The absolute beginnings of adult and continuing education activities are impossible to establish with any certainty. Before written history, cave paintings told of the young in many cultures watching and learning the ways of their communities and elders. Henschke (1998) and Savicevic (1999) both noted, for instance, the later mention of learning in adulthood in ancient Chinese doctrine, by Hebrew prophets, and in the prose and teachings of both Greek and Roman philosophers. Integral to the founding of the new United States (as in other western societies), laborers trained as apprentices, collaborated in craft guilds, and learned from skilled masters, often leaving their families for years at a time to learn a trade. The earliest schools in the new American nation offered civic and religious education, literacy development, and workplace training to help strengthen the citizenship and budding economy of the country. Thus, as a socially construed, highly political, value-laden and episodic venture, adult and continuing education continues to evolve to reflect and serve our needs as learning humans, needs that are significantly affected by the social milieu, dominant culture, and structures of our daily lives (Mott, 2000a; 2006).

Key Terms in this Chapter

Technology Adoption Cycle: The process and factors associated with the selection and acquired use of any technology by a group or organization. The speed and ease of differential adoption is marked by five types of users - innovators, early adopters, early majority, late majority and laggards.

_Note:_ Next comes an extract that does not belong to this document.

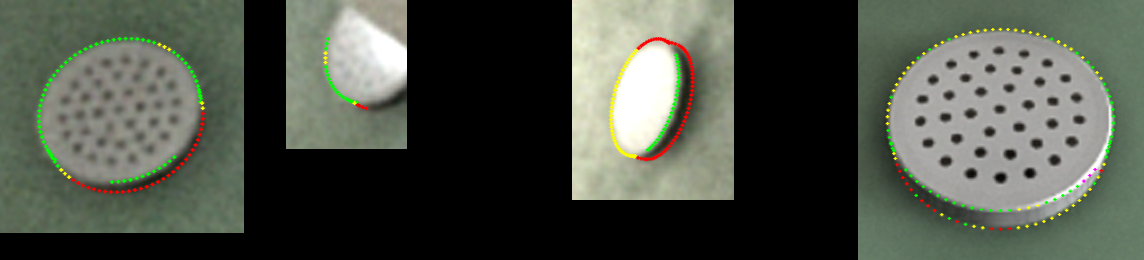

Vocational Education: Also referred to as career education (see above), except that some counselors and employers consider career to mean that which requires a great degree of pre-professional education and training for which higher compensation is often paid.

Self-Directed Learning: A mode of learning, instructional process, or learner characteristic marked by increasing responsibility for one’s learning to include selection of topic, resources, mode of study, and assessment.

Lifelong Learning: Continued learning throughout the life cycle in any variety of environments and engaged in formal, non-formal, informal, and incidental means and often accomplished through distance education or e-learning.

Workplace Learning: Any form of learning or education that takes place in one’s work environments.

E-Learning: Electronic learning is any planned learning mediated by some form of information and/or computer technology, often with no face-to-face human interaction, and typically with the learners and instructors or facilitators separated by space and time. E-learning environments are also referred to educational cyberspace.

Career Education: The process or acquisition of knowledge, abilities, and attitudes that enable individuals to both understand and perform effectively in their chosen vocations. Career education may be planned and formal, self-directed, mandated, or voluntary. Also referred to as vocational education.

Knowledge Obsolescence: The condition of knowledge becoming outdated or superseded due to the emergence of newer more relevant knowledge or need for additional currency or relevance.

Technology Diffusion: The process by which an innovation is communicated, selected, and adopted via various means over time by a group or organization.